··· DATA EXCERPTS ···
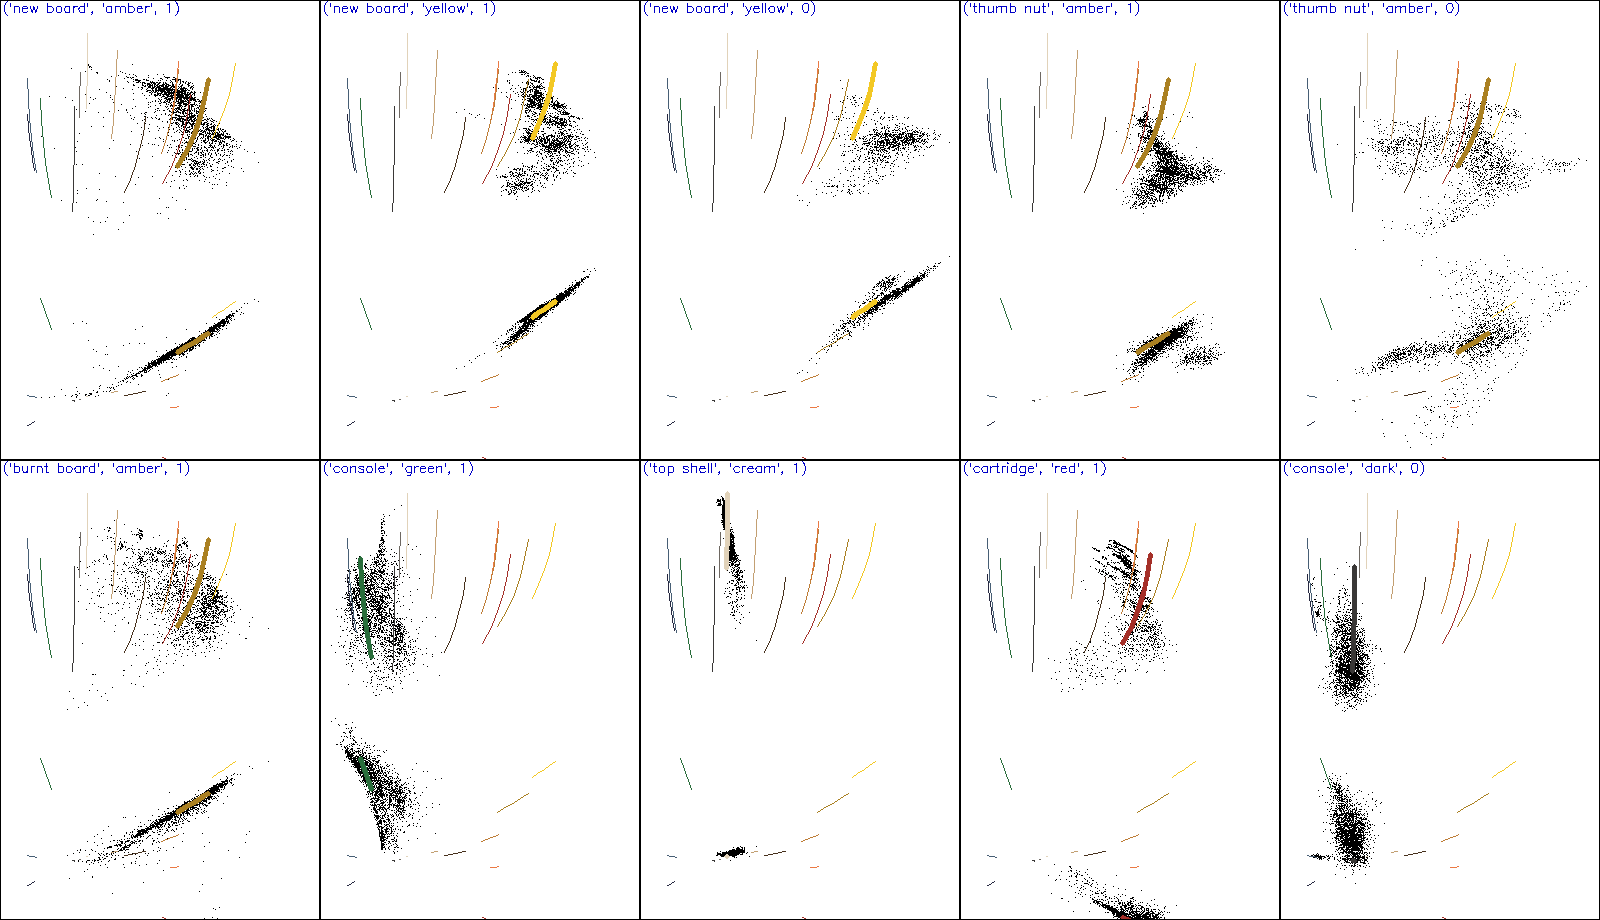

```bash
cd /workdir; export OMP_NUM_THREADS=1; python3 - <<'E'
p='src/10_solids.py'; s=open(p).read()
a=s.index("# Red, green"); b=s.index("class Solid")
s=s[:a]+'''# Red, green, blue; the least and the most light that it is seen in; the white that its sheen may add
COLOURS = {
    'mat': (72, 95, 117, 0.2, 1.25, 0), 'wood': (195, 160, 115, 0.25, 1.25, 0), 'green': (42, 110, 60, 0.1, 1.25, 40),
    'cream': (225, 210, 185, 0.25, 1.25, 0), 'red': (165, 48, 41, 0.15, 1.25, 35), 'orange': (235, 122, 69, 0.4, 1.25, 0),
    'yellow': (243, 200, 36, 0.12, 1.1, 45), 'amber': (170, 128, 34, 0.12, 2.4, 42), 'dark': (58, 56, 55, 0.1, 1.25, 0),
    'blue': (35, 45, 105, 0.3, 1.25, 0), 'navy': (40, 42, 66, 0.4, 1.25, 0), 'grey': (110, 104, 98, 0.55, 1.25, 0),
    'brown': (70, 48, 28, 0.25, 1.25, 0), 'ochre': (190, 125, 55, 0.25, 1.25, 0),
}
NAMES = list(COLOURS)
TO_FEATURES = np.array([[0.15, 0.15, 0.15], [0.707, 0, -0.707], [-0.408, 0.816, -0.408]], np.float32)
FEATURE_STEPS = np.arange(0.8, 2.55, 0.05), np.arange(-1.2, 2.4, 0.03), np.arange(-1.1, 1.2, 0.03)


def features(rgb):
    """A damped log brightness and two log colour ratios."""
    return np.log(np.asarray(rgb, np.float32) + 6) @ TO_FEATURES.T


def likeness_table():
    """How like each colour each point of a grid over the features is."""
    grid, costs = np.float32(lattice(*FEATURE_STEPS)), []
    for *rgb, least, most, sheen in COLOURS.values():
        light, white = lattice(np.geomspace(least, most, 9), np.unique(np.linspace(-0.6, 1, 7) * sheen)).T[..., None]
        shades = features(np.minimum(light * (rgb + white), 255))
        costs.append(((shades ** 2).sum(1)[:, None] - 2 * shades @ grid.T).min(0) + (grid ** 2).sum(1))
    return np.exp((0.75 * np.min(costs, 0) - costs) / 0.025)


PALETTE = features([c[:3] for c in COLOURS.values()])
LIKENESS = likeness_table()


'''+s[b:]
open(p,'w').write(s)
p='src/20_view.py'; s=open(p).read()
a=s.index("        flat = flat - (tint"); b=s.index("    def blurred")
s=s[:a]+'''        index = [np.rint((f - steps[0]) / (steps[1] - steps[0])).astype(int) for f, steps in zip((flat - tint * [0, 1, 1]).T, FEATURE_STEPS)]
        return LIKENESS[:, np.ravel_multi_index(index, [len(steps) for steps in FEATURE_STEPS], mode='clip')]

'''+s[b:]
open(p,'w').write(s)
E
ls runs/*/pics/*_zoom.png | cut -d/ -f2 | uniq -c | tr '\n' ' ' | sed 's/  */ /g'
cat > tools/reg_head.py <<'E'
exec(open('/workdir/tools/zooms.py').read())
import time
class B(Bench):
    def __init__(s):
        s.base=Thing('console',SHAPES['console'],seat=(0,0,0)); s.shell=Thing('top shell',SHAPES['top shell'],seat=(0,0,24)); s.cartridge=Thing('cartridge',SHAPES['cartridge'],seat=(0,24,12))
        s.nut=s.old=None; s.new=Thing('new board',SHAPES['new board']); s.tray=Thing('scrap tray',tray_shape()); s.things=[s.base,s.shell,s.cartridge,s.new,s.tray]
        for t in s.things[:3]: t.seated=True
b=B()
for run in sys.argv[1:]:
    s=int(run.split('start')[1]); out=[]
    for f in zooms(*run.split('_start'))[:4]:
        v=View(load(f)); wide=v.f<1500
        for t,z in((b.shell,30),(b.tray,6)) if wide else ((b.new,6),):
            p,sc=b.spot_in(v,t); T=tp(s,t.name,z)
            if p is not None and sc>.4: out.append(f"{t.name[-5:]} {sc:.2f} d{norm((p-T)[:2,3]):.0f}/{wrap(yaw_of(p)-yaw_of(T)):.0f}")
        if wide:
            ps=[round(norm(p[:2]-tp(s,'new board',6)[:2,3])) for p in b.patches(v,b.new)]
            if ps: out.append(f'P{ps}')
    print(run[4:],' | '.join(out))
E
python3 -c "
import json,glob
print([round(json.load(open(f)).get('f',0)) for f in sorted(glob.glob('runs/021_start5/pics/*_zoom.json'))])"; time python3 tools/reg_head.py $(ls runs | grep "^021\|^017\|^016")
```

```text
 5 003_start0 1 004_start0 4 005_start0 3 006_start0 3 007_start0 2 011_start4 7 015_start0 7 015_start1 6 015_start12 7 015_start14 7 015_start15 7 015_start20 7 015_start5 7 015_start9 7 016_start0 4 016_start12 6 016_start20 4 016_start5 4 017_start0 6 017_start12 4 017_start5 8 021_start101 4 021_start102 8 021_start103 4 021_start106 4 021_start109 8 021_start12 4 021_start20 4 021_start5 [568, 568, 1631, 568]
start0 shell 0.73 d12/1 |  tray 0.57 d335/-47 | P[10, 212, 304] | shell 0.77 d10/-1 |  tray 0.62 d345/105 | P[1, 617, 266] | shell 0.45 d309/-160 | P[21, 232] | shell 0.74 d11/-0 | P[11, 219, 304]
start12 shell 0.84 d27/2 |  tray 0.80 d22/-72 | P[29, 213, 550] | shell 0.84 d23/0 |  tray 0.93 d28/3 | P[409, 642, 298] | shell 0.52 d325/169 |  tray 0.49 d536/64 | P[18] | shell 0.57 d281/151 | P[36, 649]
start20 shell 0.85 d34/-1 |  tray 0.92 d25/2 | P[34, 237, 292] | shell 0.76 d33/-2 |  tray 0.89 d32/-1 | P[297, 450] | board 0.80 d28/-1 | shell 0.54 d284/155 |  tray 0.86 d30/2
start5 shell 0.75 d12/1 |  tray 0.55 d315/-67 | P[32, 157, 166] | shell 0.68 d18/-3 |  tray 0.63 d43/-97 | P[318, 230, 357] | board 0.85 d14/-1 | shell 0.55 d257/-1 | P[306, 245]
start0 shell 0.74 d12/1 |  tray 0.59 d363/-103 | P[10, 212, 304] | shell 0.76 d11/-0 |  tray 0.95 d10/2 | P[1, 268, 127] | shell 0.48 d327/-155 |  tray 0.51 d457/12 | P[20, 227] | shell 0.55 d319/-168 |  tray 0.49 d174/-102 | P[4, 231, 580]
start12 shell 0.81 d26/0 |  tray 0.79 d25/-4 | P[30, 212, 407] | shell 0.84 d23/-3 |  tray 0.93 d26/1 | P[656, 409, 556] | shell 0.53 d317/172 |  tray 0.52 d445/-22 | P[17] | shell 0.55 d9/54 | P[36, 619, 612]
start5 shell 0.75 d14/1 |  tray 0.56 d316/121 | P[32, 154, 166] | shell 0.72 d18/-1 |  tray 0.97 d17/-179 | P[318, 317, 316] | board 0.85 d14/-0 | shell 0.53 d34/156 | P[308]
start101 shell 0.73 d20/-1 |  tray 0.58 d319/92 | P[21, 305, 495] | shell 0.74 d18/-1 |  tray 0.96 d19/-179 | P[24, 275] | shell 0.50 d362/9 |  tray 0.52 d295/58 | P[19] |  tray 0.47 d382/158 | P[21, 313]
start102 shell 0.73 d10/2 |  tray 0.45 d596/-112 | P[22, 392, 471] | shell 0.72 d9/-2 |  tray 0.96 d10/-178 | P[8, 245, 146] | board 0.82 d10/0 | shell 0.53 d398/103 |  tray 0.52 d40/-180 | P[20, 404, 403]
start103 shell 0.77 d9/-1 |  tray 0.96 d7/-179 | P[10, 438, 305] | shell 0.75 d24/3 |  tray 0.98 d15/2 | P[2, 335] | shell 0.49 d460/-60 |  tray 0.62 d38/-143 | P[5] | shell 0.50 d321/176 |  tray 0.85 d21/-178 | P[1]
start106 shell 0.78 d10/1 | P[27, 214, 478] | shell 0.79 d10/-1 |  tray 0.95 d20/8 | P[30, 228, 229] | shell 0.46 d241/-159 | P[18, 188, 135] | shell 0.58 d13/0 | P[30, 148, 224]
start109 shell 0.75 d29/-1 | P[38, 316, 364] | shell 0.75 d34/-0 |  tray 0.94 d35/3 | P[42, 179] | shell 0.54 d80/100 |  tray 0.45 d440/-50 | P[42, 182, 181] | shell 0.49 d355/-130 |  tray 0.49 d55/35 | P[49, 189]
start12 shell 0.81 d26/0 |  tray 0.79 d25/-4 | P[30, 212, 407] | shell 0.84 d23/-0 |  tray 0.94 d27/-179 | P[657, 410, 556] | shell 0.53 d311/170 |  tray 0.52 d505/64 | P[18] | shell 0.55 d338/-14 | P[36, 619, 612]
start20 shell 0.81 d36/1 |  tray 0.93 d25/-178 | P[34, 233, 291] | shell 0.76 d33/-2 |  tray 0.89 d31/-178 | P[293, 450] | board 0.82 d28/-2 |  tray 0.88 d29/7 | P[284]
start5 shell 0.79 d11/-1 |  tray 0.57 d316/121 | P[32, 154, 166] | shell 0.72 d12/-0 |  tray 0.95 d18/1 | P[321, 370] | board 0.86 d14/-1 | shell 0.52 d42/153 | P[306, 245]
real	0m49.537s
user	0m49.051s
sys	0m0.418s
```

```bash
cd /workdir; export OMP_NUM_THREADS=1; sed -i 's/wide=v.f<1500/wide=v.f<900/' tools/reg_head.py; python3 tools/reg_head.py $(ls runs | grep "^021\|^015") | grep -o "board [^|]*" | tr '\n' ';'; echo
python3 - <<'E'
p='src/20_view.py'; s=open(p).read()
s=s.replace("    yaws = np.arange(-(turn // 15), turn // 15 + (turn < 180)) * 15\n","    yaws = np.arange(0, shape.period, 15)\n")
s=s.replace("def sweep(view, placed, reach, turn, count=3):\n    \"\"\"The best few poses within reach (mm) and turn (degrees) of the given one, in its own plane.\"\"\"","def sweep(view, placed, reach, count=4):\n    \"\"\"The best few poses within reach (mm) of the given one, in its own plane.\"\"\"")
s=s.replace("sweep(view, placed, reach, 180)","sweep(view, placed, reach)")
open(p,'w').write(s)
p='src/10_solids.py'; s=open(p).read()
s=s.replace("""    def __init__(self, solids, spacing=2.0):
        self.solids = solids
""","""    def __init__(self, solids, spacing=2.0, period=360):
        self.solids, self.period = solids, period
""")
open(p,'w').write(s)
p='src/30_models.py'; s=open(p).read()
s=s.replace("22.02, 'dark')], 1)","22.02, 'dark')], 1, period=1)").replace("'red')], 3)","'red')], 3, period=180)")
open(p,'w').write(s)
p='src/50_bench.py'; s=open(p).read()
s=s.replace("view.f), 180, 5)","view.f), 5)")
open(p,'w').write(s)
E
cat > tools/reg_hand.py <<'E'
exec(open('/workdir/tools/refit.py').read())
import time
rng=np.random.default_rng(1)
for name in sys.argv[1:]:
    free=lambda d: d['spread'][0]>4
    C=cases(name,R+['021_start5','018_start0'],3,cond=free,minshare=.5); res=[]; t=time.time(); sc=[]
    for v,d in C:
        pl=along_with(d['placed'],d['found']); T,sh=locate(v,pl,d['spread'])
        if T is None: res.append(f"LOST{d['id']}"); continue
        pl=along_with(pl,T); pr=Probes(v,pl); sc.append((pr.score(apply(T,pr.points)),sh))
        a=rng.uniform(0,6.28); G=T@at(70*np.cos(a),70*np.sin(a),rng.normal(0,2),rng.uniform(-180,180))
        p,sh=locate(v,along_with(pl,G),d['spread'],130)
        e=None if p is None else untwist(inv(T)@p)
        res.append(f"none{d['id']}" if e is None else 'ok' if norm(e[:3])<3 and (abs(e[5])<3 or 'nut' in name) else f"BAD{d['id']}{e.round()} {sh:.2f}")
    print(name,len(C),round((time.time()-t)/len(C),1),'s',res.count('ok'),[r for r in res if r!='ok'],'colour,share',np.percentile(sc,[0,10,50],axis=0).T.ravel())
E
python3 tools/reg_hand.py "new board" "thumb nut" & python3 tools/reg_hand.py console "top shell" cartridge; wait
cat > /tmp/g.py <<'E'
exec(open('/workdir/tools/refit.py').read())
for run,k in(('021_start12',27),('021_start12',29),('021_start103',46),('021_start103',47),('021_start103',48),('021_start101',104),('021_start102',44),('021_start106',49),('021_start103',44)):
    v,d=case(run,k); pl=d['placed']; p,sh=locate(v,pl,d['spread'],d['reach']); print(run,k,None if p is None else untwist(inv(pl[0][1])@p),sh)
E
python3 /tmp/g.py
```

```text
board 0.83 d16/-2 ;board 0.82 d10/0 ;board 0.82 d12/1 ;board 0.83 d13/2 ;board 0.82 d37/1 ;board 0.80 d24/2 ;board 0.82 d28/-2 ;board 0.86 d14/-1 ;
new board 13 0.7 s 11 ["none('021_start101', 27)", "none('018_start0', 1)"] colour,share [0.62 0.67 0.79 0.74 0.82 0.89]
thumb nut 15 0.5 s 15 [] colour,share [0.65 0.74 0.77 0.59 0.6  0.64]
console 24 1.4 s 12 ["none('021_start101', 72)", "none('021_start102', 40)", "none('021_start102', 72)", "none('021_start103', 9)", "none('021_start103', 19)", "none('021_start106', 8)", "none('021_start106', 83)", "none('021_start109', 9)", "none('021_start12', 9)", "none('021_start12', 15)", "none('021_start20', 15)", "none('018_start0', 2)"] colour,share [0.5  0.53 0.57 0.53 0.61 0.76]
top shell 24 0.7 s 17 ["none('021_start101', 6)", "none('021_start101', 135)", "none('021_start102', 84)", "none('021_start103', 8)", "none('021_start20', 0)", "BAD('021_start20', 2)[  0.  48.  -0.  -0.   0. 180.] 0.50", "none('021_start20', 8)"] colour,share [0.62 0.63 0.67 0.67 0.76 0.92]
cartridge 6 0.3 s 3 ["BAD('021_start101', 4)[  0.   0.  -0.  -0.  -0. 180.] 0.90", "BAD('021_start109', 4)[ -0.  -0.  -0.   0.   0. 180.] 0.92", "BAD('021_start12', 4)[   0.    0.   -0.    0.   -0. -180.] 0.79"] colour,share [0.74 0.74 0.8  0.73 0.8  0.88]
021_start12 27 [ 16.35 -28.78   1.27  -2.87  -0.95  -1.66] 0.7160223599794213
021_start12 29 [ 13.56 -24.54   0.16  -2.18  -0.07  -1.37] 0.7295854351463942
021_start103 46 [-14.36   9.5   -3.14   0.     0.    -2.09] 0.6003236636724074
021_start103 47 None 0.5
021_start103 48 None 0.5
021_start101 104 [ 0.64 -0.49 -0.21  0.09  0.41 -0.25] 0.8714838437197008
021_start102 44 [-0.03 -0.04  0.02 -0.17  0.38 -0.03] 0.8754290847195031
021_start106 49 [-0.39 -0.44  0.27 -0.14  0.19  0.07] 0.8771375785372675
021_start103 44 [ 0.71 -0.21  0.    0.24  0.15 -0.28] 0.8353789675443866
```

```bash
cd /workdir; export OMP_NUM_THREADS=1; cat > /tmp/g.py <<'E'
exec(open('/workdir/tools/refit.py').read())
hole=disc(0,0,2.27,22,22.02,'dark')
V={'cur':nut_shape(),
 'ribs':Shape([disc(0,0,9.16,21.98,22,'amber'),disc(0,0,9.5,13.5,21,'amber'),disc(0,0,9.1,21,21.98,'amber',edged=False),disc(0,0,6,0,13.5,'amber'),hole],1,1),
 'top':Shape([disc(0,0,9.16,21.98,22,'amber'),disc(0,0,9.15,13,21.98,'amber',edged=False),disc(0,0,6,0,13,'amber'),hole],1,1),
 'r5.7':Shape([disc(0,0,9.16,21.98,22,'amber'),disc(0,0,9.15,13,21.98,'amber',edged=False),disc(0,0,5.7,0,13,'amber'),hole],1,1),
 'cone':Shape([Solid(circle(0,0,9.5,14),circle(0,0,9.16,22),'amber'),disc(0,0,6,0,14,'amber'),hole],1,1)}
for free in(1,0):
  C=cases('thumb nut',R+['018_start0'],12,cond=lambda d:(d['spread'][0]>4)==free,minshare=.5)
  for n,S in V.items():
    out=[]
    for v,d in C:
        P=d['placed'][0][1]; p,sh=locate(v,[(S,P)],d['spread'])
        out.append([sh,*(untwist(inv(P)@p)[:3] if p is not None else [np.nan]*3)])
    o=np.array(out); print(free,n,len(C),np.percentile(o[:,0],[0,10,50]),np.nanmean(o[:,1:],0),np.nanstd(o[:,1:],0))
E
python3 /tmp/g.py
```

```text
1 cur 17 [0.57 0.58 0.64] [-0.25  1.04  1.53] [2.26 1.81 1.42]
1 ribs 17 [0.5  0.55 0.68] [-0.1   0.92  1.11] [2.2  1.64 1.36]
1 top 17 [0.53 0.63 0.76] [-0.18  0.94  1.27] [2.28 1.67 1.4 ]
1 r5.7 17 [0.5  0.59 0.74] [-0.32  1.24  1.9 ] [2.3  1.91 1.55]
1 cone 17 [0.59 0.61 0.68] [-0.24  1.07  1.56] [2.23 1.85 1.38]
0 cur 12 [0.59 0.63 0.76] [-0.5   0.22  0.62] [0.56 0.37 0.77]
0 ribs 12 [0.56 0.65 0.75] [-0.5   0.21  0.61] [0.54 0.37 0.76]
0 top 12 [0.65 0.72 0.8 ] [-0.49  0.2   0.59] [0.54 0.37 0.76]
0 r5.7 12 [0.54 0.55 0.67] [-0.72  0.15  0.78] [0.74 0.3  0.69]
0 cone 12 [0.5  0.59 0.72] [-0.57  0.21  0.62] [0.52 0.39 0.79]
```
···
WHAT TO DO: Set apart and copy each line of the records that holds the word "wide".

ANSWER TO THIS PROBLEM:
        v=View(load(f)); wide=v.f<1500
        for t,z in((b.shell,30),(b.tray,6)) if wide else ((b.new,6),):
        if wide:
cd /workdir; export OMP_NUM_THREADS=1; sed -i 's/wide=v.f<1500/wide=v.f<900/' tools/reg_head.py; python3 tools/reg_head.py $(ls runs | grep "^021\|^015") | grep -o "board [^|]*" | tr '\n' ';'; echo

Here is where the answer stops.